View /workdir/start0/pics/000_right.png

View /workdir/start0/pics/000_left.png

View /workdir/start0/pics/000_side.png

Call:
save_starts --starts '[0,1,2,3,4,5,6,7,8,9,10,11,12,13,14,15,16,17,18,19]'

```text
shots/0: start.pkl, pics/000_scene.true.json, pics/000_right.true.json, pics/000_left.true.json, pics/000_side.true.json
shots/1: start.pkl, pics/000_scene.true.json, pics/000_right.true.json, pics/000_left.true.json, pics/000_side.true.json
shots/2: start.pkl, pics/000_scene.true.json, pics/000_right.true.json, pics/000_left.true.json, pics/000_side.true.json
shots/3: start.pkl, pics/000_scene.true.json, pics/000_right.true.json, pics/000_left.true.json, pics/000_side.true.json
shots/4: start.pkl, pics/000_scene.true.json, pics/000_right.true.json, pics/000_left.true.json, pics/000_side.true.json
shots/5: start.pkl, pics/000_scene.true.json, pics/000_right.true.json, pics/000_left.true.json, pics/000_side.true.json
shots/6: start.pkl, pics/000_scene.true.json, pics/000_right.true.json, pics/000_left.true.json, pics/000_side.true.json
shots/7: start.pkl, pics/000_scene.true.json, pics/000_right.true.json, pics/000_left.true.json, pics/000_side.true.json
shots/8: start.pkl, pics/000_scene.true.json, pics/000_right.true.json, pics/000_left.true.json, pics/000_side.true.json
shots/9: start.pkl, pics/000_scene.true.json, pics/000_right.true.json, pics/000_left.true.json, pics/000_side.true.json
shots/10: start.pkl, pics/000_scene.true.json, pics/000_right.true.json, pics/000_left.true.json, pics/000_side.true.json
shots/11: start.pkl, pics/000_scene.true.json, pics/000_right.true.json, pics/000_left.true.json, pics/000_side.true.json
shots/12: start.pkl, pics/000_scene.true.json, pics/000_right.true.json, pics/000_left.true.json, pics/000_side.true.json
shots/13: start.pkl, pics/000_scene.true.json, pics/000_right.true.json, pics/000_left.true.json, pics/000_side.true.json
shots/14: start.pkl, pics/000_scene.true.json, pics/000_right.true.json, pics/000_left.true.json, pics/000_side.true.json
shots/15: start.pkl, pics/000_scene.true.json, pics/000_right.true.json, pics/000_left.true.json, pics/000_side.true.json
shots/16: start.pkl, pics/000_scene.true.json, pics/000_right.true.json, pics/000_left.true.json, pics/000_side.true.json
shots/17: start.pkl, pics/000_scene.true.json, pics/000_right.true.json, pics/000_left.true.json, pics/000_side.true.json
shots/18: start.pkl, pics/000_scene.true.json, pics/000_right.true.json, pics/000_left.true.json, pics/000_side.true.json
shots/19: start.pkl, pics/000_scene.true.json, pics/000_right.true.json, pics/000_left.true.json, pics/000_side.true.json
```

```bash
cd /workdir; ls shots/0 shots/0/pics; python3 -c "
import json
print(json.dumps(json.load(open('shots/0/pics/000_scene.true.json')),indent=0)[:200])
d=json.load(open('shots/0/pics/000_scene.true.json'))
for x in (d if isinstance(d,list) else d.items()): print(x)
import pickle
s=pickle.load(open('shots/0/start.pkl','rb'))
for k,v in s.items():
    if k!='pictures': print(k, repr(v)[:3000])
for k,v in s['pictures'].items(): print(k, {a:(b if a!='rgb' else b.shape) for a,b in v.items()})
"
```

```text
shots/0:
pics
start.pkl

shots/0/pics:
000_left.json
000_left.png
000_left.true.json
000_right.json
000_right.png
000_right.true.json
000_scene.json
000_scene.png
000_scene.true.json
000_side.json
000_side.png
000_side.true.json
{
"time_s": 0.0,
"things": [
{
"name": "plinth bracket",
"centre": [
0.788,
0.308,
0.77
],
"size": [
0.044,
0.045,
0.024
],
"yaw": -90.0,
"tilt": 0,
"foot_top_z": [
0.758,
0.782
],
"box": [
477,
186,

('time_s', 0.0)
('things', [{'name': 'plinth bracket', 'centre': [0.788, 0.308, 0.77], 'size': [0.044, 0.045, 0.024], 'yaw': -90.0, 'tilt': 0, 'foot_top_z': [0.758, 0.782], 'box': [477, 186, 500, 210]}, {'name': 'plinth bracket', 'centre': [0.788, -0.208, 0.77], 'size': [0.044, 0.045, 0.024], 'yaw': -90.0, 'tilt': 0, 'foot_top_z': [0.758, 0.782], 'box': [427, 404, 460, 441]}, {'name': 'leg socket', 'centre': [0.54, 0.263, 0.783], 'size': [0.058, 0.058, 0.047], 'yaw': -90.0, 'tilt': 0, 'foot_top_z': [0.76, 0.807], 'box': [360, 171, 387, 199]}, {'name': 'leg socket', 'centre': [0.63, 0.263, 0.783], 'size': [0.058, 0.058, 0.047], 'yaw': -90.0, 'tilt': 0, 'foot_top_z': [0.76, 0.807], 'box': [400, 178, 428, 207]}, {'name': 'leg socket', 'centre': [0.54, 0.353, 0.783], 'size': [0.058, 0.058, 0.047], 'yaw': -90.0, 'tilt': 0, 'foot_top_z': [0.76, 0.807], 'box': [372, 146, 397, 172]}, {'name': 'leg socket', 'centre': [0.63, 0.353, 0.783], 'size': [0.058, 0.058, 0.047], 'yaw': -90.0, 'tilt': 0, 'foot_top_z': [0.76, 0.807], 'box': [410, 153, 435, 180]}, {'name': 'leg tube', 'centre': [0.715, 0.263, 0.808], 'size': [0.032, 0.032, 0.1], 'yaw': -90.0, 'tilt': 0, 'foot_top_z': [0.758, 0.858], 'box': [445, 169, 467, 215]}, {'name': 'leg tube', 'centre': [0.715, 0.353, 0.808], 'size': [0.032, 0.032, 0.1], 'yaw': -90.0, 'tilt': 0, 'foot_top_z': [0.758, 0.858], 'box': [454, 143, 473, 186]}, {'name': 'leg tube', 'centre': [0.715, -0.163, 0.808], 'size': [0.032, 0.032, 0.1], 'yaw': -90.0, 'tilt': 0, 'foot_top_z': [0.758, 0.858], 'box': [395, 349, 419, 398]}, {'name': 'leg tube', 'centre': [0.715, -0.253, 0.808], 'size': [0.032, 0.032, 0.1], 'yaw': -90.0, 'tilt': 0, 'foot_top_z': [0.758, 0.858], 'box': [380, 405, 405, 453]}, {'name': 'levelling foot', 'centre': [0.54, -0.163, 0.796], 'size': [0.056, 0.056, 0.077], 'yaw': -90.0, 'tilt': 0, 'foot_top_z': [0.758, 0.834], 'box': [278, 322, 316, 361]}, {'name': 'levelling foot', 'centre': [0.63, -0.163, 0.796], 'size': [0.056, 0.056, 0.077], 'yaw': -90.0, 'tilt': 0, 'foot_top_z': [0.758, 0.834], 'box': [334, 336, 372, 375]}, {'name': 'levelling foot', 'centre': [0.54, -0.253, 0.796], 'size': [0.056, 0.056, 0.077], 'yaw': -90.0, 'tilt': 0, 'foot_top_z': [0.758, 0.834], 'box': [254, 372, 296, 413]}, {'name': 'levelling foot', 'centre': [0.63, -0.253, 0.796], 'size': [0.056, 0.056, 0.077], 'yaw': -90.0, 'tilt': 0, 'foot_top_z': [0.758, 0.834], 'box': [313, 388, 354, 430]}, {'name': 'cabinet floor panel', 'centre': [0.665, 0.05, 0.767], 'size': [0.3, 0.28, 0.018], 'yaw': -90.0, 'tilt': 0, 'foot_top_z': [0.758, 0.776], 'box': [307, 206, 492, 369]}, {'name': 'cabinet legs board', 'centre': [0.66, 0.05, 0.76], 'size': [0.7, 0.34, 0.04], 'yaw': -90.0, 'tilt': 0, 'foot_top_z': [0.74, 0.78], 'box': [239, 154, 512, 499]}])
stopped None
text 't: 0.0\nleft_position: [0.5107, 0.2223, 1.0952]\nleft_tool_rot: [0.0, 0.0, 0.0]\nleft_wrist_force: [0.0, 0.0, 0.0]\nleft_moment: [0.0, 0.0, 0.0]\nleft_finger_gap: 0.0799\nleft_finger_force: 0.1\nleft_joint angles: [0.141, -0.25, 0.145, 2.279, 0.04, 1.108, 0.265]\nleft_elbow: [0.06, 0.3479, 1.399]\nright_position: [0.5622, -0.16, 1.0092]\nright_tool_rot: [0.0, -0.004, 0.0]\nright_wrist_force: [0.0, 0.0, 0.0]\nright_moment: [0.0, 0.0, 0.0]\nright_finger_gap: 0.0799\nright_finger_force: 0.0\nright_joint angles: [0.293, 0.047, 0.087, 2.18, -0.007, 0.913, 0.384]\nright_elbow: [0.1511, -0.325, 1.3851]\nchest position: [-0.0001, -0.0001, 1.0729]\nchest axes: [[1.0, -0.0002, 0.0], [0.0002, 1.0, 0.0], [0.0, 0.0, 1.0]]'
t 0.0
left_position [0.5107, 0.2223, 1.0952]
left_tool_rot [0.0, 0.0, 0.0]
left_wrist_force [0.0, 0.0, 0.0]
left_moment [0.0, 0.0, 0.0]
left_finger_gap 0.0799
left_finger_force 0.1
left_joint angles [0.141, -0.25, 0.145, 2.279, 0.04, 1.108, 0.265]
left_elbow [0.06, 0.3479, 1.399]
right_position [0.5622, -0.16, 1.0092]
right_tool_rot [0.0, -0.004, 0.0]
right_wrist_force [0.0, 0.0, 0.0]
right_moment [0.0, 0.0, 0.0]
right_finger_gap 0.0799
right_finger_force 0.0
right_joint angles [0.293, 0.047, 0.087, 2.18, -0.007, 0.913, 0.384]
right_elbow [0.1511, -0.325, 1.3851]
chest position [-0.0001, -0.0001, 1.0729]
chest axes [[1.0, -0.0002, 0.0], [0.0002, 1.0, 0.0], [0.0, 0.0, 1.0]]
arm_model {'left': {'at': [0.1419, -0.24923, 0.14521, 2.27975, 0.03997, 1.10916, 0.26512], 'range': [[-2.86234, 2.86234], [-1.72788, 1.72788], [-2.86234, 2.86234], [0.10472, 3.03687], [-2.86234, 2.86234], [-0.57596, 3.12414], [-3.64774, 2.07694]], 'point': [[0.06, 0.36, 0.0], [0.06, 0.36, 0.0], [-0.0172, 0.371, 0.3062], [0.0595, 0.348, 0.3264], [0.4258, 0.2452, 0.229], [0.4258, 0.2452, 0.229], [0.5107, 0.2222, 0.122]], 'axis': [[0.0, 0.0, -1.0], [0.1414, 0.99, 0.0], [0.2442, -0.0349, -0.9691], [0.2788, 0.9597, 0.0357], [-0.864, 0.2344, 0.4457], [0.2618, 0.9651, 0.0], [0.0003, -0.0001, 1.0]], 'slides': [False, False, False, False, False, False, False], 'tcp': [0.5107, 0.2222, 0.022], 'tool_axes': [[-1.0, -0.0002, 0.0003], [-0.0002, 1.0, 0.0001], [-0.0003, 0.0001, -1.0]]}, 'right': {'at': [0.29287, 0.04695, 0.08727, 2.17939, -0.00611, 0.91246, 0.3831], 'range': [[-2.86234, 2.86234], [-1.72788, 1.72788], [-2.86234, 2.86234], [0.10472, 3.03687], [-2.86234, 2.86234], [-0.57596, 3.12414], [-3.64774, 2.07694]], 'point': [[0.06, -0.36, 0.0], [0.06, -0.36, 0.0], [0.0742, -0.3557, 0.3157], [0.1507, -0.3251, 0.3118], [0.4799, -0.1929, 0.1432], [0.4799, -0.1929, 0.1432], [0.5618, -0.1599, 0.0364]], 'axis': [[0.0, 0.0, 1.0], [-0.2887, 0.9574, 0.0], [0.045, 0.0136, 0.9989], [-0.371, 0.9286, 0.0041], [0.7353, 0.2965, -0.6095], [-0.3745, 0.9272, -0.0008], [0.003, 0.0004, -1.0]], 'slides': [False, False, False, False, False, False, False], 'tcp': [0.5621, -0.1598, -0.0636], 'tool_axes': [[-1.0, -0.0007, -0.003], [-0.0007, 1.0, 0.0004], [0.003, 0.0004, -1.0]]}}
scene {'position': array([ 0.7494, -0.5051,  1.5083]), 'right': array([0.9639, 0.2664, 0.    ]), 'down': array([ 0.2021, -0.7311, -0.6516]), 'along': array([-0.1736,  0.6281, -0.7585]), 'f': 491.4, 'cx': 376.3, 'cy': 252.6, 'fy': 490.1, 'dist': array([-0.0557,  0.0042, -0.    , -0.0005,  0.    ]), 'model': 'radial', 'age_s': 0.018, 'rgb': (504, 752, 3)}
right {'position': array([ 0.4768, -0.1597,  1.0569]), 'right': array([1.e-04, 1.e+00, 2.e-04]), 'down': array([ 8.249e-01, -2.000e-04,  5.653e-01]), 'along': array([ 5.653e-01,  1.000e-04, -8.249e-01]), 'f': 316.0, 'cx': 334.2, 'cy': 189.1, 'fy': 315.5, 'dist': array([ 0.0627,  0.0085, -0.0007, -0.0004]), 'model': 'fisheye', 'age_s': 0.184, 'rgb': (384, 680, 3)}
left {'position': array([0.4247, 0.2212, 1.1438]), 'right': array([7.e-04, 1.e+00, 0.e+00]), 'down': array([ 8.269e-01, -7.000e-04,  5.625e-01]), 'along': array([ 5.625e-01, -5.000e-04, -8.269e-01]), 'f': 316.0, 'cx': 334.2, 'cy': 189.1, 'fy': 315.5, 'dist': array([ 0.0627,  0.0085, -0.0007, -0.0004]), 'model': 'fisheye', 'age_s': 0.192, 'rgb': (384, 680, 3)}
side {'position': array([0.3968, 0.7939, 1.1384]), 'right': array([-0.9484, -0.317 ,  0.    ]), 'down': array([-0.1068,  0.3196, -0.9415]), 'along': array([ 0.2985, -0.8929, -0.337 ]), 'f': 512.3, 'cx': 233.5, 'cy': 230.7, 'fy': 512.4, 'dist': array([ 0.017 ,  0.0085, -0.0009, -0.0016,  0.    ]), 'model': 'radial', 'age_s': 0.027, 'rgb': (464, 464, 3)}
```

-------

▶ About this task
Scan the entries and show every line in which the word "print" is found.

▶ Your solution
print(json.dumps(json.load(open('shots/0/pics/000_scene.true.json')),indent=0)[:200])
for x in (d if isinstance(d,list) else d.items()): print(x)
    if k!='pictures': print(k, repr(v)[:3000])
for k,v in s['pictures'].items(): print(k, {a:(b if a!='rgb' else b.shape) for a,b in v.items()})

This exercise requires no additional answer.